Internet link: GOV.UK
Businesses that deferred VAT payments last year have less than a month left to join online and pay in monthly instalments under the VAT Deferral New Payment Scheme, HMRC has warned.
The online portal for the new payment scheme will close on 21 June 2021.
Over half a million businesses deferred £34 billion in VAT payments due between March and June 2020 under the VAT Payment Deferral Scheme. Businesses had until 31 March 2021 to pay this deferred VAT or, if they could not afford to do so, they could go online from 23 February to set up a new payment scheme and pay by monthly instalments to spread the cost.
Jim Harra, HMRC’s Chief Executive, said:
‘Businesses that deferred paying their VAT last spring have until 21 June to join the VAT Deferral New Payment Scheme online.

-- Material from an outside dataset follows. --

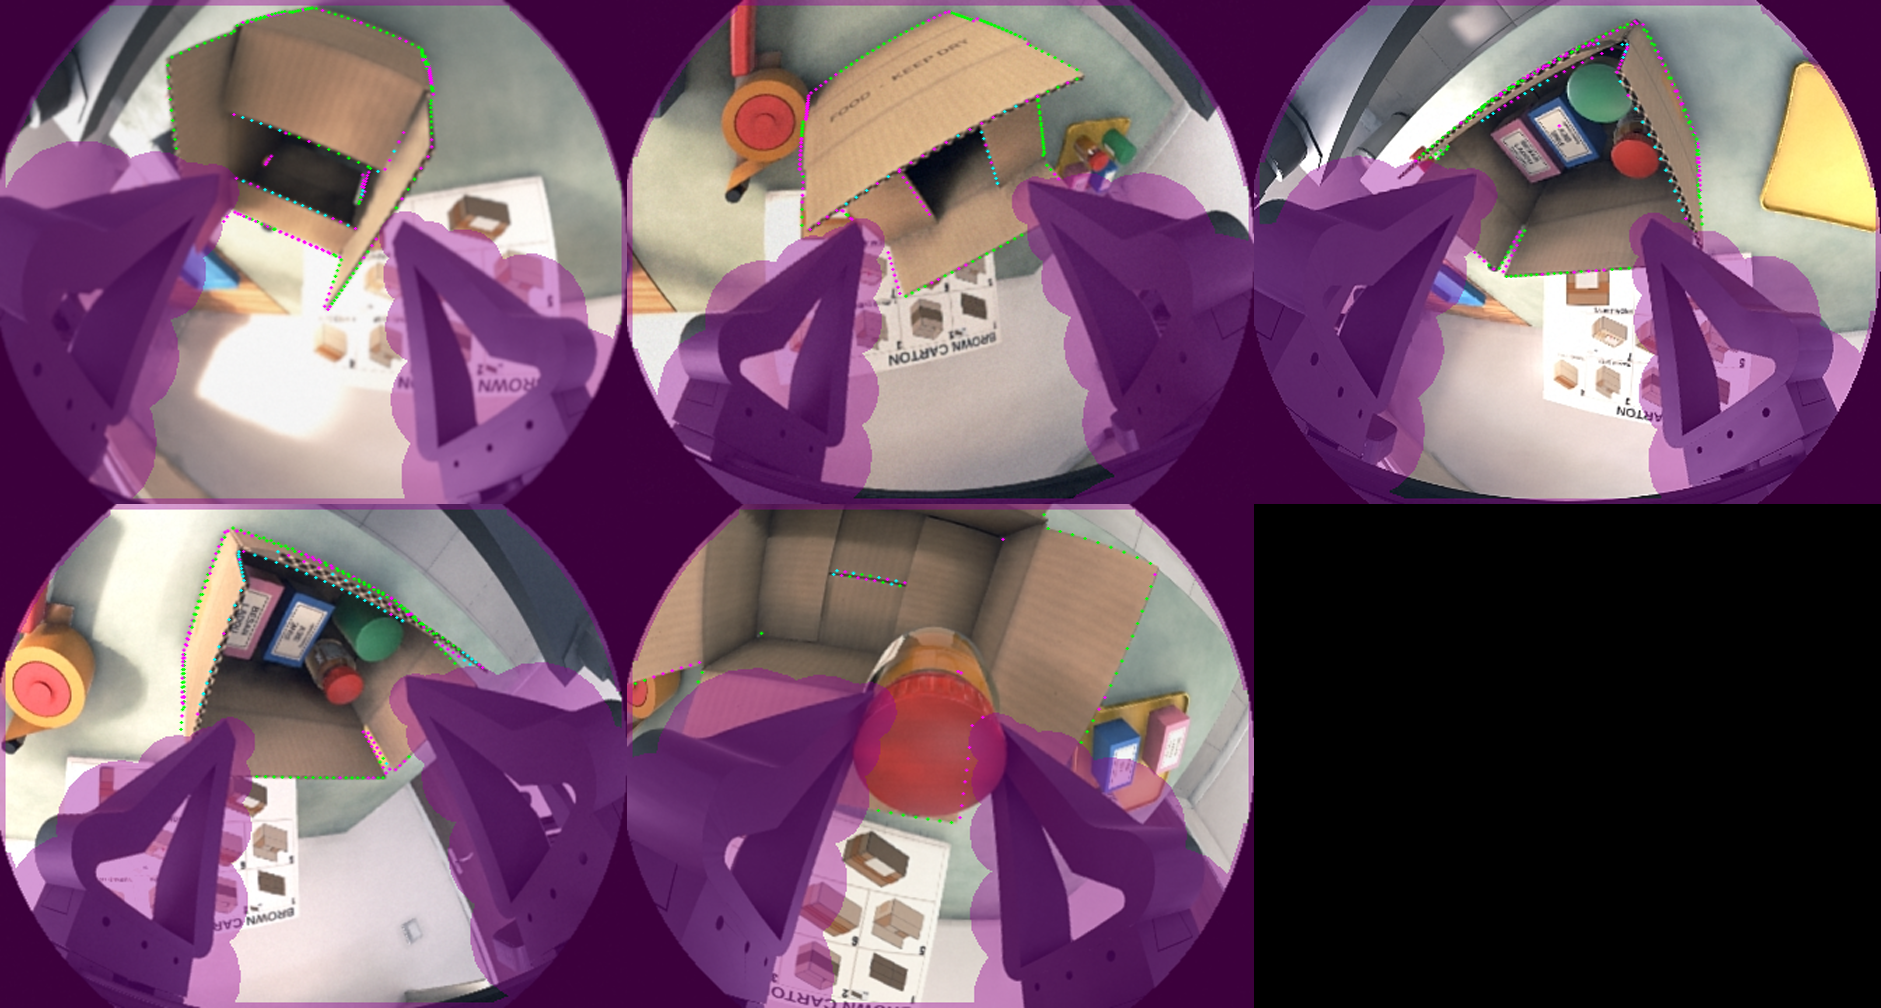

They should act now to avoid missing out on this opportunity to spread payment of their deferred VAT across monthly, interest-free, instalments.
‘The new payment scheme is part of the Government package of support worth over £350 billion to help protect millions of jobs and businesses during the pandemic and as we emerge on the path to recovery.
‘HMRC will continue to do all we can to help businesses as they reopen and rebuild.’
HMRC has confirmed that the fifth Self-employment Income Support Scheme (SEISS) grant covering the period May 2021 to September 2021 will open to claims from late July.
To be eligible for the grant, an individual must be self-employed or a member of a partnership. They must have traded in the tax year 2019/20 and submitted their tax return on or before 2 March 2021, and also have traded in the tax year 2020/21. Claimants must either be currently trading but are impacted by reduced demand due to coronavirus or have been trading but are temporarily unable to do so due to coronavirus.
The amount of the fifth grant will be determined by how much an individual’s turnover has been reduced in the year April 2020 to April 2021.
HMRC will provide more information and support by the end of June 2021 to help individuals work out how their turnover was affected.
The online claims service for the fifth SEISS grant will be open from late July 2021. In mid-July HMRC will contact individuals who are eligible based on their tax returns to give them a date from which they can make their claim.
Internet link: GOV.UK publications
Employees who are working from home will need to make new claims for tax relief for the 2021/22 tax year, HMRC has stated.
From 6 April 2020, employers have been able to pay employees up to £6 a week tax-free to cover additional costs if they have had to work from home.
Employees who have not received the working from home expenses payment direct from their employer can apply to receive the tax relief from HMRC.
HMRC has also confirmed that the £6 per week payment is available in full, even if an employee splits their time between home and the office.
The allowance is to cover tax-deductible additional costs that employees who are required to work from home have incurred, such as heating and lighting the workroom, and business telephone calls.
Last year an online portal was launched that allows employees to claim tax relief for working at home. The portal was set up to process tax relief on additional expenses for employed workers who have been told to work from home by their employer during the coronavirus (COVID-19) pandemic.